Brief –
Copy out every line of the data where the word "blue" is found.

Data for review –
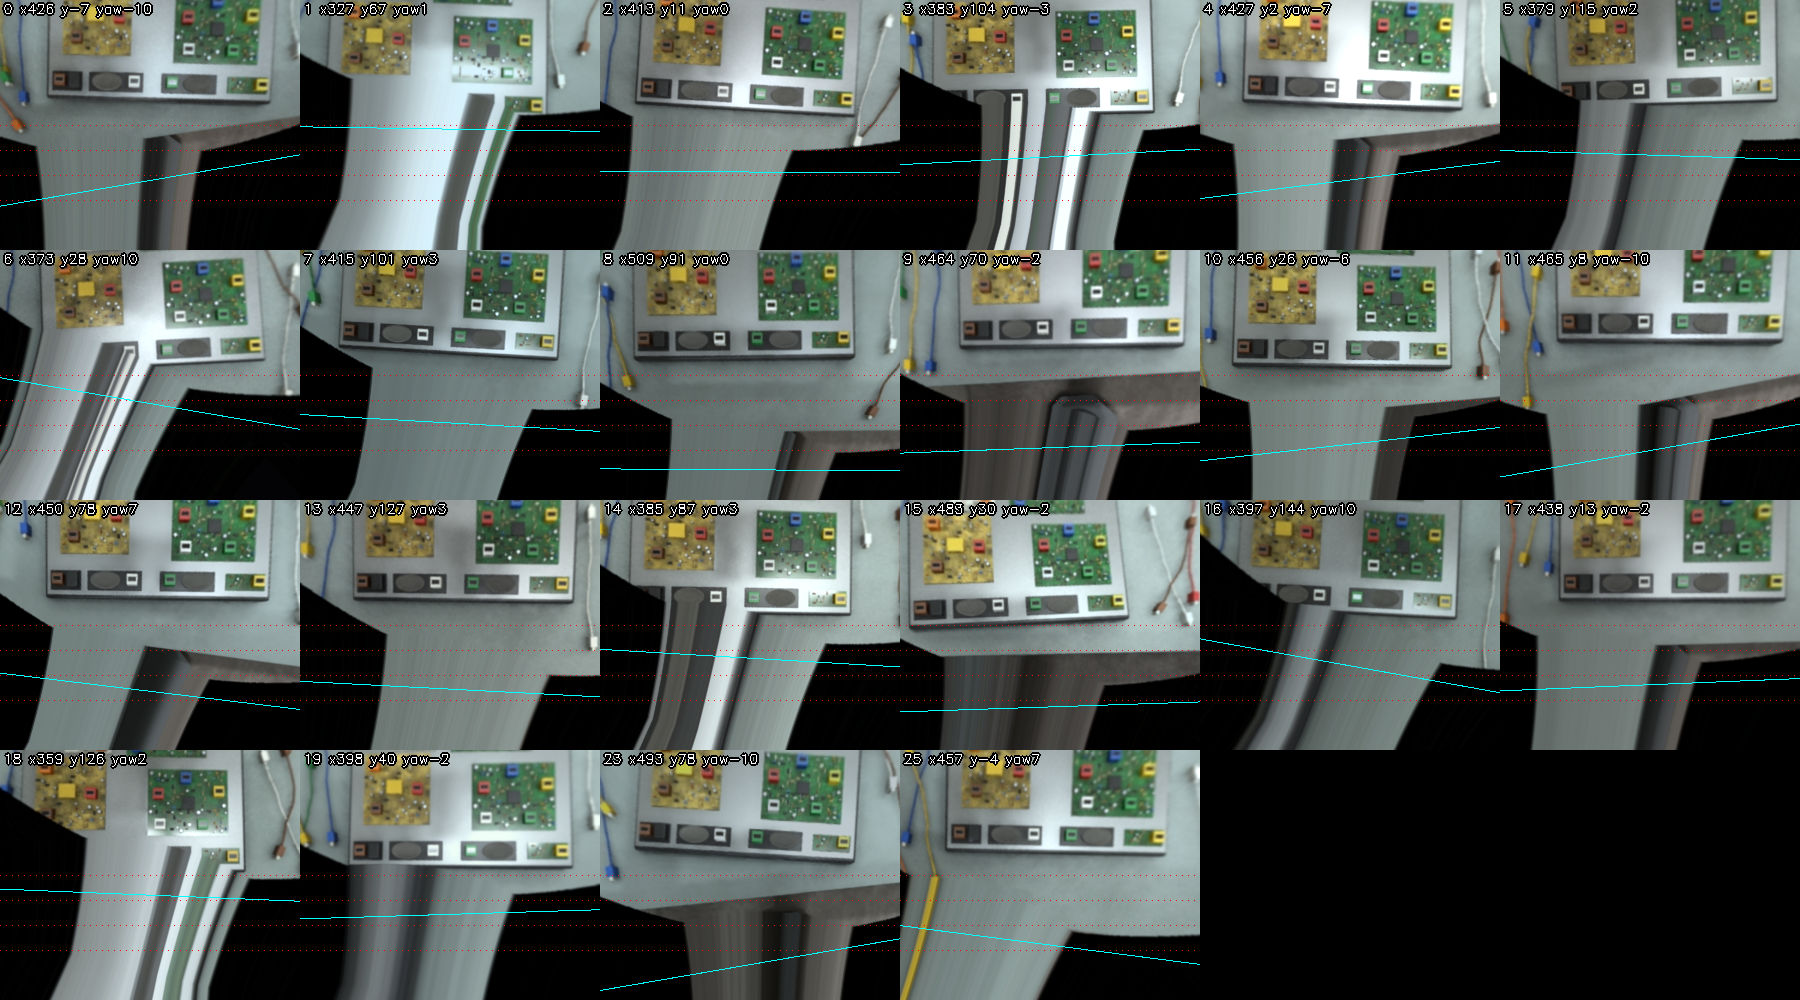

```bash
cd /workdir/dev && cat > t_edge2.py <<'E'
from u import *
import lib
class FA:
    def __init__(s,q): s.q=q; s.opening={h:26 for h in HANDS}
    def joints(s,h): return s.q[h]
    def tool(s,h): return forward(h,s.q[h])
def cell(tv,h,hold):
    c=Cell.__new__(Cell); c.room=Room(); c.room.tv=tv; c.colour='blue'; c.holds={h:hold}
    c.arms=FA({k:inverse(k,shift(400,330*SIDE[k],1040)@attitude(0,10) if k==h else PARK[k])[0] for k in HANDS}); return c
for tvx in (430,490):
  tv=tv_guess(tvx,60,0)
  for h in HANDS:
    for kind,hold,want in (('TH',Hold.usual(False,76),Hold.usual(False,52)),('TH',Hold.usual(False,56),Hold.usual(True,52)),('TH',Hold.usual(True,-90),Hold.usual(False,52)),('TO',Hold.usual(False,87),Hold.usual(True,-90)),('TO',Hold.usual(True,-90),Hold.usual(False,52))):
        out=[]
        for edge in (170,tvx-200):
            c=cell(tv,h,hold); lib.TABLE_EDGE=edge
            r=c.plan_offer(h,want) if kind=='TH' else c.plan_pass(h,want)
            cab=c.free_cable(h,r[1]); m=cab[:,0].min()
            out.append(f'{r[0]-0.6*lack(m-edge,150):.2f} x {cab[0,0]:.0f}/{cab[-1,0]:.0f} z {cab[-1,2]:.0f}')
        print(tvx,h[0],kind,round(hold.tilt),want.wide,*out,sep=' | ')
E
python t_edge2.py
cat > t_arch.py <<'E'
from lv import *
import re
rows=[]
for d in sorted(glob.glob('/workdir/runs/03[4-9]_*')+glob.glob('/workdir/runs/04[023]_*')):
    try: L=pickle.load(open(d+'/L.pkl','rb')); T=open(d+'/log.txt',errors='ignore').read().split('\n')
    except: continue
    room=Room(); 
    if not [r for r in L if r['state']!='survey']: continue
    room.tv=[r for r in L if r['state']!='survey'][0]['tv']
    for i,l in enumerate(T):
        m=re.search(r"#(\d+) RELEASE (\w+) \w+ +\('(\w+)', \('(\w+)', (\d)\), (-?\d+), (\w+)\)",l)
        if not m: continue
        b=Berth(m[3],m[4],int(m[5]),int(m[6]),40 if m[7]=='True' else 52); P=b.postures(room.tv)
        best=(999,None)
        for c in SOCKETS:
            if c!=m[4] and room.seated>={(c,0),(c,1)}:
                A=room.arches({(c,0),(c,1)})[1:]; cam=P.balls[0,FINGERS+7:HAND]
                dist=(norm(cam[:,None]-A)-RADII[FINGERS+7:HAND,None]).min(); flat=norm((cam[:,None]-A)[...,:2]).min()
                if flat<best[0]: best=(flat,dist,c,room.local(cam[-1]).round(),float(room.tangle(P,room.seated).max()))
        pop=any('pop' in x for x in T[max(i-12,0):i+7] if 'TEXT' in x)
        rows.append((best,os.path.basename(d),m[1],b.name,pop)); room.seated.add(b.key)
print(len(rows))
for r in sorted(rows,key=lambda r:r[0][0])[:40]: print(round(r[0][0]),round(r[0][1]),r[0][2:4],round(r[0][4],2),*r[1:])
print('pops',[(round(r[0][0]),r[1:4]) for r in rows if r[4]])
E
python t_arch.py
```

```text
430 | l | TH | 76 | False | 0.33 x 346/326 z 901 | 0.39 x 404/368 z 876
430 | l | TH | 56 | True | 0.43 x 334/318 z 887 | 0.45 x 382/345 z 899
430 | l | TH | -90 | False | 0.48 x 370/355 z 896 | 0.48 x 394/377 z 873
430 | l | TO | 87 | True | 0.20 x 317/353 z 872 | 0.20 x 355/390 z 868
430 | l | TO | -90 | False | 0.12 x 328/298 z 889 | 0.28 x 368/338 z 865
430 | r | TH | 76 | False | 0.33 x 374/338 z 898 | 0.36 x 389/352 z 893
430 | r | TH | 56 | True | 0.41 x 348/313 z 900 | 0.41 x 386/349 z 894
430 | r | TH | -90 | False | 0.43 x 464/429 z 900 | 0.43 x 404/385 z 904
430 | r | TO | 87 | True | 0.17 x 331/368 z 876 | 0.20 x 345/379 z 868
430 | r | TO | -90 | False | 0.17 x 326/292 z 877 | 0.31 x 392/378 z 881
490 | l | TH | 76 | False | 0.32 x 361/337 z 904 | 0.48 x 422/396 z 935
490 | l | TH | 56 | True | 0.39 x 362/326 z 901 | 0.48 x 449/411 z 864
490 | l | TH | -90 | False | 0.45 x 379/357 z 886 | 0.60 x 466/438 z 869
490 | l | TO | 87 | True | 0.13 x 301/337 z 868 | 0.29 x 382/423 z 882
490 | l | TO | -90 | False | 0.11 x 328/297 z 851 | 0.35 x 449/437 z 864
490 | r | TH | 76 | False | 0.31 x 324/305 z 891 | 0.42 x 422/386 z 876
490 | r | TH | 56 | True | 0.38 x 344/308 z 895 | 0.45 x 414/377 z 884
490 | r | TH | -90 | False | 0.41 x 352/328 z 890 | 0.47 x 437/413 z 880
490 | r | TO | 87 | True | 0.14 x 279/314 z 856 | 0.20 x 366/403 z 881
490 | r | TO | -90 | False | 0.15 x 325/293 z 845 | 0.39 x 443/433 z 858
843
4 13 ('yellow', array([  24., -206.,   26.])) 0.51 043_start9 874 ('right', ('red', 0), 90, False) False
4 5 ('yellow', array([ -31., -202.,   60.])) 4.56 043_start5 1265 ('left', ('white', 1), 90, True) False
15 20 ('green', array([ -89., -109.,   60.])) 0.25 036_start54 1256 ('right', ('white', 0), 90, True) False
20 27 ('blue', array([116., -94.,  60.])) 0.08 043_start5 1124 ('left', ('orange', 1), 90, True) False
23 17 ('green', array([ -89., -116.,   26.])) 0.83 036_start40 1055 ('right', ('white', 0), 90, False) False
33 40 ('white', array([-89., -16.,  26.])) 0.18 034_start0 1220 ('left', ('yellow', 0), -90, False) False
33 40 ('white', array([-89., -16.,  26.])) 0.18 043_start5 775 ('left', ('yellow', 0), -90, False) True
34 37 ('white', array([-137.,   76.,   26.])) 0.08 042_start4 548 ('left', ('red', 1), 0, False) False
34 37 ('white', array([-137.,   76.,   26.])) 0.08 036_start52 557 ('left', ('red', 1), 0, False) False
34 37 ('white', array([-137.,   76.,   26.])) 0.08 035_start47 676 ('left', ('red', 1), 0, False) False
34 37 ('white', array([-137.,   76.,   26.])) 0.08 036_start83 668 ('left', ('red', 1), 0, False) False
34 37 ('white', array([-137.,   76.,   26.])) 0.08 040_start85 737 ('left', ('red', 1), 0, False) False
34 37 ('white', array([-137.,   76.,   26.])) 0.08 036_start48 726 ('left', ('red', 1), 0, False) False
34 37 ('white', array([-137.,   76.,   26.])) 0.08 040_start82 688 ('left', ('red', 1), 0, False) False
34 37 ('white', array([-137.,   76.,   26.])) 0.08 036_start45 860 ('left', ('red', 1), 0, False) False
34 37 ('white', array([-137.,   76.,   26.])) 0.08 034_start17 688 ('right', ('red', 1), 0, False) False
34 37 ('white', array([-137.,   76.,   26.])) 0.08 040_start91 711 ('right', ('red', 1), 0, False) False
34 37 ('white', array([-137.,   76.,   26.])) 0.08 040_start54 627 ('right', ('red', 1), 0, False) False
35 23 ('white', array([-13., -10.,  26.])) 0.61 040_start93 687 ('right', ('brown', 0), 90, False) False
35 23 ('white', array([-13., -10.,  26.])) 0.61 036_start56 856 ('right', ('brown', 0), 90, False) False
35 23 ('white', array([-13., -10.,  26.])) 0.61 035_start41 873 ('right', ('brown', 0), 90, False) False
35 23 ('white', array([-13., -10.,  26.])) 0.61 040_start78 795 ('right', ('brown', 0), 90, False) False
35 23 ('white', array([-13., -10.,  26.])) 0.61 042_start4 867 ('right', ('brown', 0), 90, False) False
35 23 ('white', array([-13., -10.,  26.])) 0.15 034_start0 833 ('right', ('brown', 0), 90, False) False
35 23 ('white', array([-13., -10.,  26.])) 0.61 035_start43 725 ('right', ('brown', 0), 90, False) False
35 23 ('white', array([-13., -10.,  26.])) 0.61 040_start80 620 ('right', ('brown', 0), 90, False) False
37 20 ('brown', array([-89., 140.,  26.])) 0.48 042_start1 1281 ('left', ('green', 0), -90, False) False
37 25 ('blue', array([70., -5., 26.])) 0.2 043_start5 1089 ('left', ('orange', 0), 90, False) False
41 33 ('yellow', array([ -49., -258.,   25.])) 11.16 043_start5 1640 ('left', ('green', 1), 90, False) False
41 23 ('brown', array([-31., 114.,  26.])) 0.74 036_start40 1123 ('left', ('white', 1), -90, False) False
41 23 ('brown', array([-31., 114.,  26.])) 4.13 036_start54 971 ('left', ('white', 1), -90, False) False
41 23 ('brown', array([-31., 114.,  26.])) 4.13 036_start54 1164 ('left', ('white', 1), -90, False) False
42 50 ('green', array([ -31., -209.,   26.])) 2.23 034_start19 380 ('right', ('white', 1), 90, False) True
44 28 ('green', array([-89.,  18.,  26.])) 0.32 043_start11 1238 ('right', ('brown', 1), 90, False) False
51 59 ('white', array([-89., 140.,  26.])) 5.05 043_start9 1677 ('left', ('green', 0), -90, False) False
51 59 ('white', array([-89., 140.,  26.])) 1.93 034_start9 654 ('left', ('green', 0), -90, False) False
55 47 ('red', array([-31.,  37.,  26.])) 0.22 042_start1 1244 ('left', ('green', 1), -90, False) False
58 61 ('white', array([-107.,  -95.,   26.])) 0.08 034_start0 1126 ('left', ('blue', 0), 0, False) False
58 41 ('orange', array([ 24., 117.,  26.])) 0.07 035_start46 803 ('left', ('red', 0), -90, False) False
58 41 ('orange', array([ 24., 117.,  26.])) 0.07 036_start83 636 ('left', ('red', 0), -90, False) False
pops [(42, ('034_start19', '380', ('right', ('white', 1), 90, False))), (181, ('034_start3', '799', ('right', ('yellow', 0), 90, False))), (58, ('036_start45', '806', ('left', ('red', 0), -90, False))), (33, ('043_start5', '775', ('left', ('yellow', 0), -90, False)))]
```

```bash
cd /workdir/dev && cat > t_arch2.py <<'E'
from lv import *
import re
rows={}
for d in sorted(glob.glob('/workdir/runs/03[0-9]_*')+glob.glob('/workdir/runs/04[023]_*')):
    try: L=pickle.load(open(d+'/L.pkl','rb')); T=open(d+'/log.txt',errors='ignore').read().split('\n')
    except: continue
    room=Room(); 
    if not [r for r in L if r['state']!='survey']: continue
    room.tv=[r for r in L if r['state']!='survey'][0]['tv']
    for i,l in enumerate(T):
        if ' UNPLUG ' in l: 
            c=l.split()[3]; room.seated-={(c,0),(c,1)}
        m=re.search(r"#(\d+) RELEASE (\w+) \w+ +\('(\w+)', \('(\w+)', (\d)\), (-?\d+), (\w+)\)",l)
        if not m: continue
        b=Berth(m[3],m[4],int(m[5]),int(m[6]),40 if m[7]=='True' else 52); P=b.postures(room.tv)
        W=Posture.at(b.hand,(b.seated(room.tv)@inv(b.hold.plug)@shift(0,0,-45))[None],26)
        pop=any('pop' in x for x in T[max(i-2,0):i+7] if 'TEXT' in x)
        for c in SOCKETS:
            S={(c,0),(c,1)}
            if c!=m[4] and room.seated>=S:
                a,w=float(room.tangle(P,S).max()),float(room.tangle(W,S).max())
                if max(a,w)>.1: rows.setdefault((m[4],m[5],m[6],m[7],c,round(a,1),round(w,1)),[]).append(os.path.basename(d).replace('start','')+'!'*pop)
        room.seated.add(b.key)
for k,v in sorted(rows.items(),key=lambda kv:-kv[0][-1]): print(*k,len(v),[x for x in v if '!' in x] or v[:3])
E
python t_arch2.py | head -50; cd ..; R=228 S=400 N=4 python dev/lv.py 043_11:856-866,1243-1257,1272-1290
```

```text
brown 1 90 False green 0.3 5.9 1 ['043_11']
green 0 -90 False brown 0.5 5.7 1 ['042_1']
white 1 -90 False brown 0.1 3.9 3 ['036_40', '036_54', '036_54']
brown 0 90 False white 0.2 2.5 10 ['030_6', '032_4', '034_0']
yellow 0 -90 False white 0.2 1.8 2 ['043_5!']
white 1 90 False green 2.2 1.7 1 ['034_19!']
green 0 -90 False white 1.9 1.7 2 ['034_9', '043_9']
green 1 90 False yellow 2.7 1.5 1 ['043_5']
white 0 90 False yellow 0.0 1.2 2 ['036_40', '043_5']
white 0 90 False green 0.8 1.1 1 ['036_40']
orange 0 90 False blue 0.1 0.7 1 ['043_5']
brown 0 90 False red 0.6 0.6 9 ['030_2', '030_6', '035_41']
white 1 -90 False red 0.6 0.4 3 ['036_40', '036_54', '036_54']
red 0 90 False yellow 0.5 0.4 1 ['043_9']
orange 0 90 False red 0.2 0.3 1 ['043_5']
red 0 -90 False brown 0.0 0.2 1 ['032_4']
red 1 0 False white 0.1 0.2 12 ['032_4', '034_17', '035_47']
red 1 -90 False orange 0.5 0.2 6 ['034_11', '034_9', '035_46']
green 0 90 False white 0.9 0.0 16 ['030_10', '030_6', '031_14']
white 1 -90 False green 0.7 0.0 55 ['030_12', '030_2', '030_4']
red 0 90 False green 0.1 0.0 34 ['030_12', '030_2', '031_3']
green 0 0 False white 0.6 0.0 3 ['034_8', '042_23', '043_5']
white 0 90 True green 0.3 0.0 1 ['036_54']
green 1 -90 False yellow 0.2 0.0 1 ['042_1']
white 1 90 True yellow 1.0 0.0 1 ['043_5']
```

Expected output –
    c=Cell.__new__(Cell); c.room=Room(); c.room.tv=tv; c.colour='blue'; c.holds={h:hold}
20 27 ('blue', array([116., -94.,  60.])) 0.08 043_start5 1124 ('left', ('orange', 1), 90, True) False
37 25 ('blue', array([70., -5., 26.])) 0.2 043_start5 1089 ('left', ('orange', 0), 90, False) False
58 61 ('white', array([-107.,  -95.,   26.])) 0.08 034_start0 1126 ('left', ('blue', 0), 0, False) False
orange 0 90 False blue 0.1 0.7 1 ['043_5']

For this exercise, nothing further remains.